Утром - просыпался раньше всех, открывал глаза. За окном начинался осенний день, и не ясно еще было, каким окажется он - солнечным или пасмурным. Благодатский видел деревья с обрубленными нижними ветвями и - дальше, за ними - строящийся многоэтажный дом красного кирпича: зеленый и неярко-красный хорошо сочетались на фоне светло-серого неба. Благодатский взглядывал на Евочку: она спала, положив под щеку обе руки и заслонив лицо волосами: осторожно приподнимал их, чтобы не разбудив - посмотреть на лицо. Слышал сзади тихий кашель, поворачивал голову. На кровати сидела женщина и красила ногти.

- Доброе утро, - говорил ей Благодатский.

- Доброе, - отвечала женщина: вставала и уходила, чтобы дать одеться. Одевался, умывался и шел на кухню. Спрашивал:

- Вы, видимо, мама?

- Да, я - мама, - отвечала женщина: сидела за столом, пила кофе и курила тонкую сигарету: аккуратно держала её, чтобы не задеть не засохший до конца лак.

- Хотите, я вам посуду вымою?

- Конечно хочу. Кофе-то хоть выпей сначала.

- Ага, - Благодатский вливал в себя кружку успевшего уже остыть кофе, принимался за мытье посуды.

- Я позднее должна была приехать, но так получилось, - говорила мама.

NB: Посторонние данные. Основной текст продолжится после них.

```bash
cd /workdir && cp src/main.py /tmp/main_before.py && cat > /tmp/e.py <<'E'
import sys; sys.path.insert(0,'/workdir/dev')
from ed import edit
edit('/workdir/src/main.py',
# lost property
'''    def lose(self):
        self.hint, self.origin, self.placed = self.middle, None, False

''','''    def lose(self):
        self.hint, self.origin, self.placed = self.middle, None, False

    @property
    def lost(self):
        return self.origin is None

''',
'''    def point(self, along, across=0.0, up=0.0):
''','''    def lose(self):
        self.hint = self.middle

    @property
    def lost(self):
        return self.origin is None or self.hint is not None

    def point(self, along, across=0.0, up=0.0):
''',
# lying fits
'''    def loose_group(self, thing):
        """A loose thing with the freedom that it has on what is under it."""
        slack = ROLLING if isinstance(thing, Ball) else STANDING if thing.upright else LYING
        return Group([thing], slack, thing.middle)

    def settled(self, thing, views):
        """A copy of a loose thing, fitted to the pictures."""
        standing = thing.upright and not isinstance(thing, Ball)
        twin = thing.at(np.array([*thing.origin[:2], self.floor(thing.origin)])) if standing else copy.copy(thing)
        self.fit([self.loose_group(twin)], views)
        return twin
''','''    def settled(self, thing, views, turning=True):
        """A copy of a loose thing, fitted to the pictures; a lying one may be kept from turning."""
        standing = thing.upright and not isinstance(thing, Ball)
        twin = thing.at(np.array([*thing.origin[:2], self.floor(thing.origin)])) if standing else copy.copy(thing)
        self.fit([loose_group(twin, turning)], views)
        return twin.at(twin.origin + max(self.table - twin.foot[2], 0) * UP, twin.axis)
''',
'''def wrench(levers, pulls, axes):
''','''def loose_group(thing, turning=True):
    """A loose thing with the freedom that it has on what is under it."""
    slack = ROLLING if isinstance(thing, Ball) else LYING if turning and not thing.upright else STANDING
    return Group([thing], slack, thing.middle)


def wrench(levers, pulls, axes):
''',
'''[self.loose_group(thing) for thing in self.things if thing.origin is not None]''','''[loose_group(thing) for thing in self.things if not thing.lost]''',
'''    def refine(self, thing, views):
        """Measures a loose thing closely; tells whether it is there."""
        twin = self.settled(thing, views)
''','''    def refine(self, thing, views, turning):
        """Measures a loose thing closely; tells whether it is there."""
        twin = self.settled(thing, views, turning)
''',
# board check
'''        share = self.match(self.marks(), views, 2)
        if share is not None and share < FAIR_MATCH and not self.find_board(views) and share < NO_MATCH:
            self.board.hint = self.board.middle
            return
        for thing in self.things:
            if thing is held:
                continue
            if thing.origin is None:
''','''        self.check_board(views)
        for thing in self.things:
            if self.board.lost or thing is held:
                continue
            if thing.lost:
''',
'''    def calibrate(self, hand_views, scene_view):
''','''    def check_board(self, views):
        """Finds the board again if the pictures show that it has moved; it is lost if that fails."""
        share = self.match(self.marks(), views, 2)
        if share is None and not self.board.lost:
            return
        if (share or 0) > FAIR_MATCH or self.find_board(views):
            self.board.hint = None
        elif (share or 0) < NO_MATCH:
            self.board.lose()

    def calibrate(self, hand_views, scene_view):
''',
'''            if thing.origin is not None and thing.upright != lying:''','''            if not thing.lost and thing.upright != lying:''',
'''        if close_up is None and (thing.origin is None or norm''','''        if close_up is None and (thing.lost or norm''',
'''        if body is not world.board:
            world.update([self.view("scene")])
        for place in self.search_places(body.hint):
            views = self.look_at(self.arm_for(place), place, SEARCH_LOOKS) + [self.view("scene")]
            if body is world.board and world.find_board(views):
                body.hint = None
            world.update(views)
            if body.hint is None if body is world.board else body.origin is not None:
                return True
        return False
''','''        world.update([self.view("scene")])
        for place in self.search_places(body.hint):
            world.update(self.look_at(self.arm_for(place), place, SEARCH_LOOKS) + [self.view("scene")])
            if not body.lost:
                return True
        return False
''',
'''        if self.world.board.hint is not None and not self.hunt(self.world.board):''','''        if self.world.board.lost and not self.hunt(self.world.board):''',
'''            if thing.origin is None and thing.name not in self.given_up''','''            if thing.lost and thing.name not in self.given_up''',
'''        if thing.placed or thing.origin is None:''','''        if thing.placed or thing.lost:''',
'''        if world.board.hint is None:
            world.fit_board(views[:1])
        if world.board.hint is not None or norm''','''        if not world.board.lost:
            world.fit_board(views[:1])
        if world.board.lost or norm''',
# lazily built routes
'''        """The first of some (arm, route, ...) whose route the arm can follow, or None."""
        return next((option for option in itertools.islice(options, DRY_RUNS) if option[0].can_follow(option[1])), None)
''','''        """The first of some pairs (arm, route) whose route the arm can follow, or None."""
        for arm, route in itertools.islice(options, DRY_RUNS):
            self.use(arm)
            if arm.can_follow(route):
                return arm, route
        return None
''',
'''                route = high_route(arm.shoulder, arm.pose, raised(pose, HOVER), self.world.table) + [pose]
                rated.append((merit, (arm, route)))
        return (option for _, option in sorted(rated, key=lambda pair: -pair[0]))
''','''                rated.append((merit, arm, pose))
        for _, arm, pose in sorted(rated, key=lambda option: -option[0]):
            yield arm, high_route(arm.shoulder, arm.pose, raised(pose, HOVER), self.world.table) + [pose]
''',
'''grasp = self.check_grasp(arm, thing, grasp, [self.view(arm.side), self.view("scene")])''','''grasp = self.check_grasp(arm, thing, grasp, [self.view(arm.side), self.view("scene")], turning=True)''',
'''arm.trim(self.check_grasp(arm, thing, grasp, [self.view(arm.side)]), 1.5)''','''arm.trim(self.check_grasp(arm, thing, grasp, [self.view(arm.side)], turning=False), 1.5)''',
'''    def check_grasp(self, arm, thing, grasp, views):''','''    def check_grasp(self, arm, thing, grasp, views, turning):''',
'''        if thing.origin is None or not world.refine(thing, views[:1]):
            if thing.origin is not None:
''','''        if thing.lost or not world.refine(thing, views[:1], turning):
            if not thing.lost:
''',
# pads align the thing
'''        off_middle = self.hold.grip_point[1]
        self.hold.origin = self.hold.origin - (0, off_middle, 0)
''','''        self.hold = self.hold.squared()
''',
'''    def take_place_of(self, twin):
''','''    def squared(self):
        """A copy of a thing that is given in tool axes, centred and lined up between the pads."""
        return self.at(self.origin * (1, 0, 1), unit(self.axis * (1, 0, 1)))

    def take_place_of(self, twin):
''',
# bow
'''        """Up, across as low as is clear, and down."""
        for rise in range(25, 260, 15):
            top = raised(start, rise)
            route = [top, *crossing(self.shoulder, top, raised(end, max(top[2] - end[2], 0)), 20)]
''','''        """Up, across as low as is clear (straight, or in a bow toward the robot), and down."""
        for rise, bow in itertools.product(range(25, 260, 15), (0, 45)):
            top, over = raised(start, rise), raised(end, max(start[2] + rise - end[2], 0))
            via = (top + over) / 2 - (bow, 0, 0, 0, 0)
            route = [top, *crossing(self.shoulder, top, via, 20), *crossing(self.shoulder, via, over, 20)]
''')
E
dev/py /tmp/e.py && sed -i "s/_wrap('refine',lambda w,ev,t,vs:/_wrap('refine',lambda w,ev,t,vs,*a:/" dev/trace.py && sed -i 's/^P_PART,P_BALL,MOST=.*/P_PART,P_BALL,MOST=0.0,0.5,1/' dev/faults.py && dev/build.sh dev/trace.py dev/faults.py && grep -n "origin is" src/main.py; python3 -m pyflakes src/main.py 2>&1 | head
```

Благодатский кивал головой и продолжал рассовывать по стойке для посуды мокрые тарелки. Закончив - обувался, прощался и уходил: не дожидаясь, пока проснутся Евочка и прочие. На улице вспоминал, что оставил ночью на краю ванны - маникюрные ножницы с прилипшими к ним мыльными черными волосками.

Благодатский не хотел идти в институт и не шел: возвращался домой, в общежитие. Там - решал, чем займет день. Сначала отправлялся в душ: ехал лифтом на первый этаж. Широкоступенными лестницами спускался в подвальное помещение, содержавшее спортивный зальчик, столярную мастерскую, толстые, обернутые плотной фольгой трубы под потолком, двери, ведущие в помещения неизвестных предназначений, и душ. Душ был небольшой и скорее чистый, чем грязный. В предбаннике, на одной из двух вешалок, Благодатский оставлял свою черную одежду, надевал резиновые шлепанцы и шлепал к душевым кабинкам. Кабинок было четыре: первая работала плохо, вторая получше, третья нормально, а в четвертой не было душа - был невысокий кран для стирки. Туда же вел сток: отработавшая вода по желобку возле стены скользила от первой к последней кабинке и исчезала в квадрате дыры кафельного пола.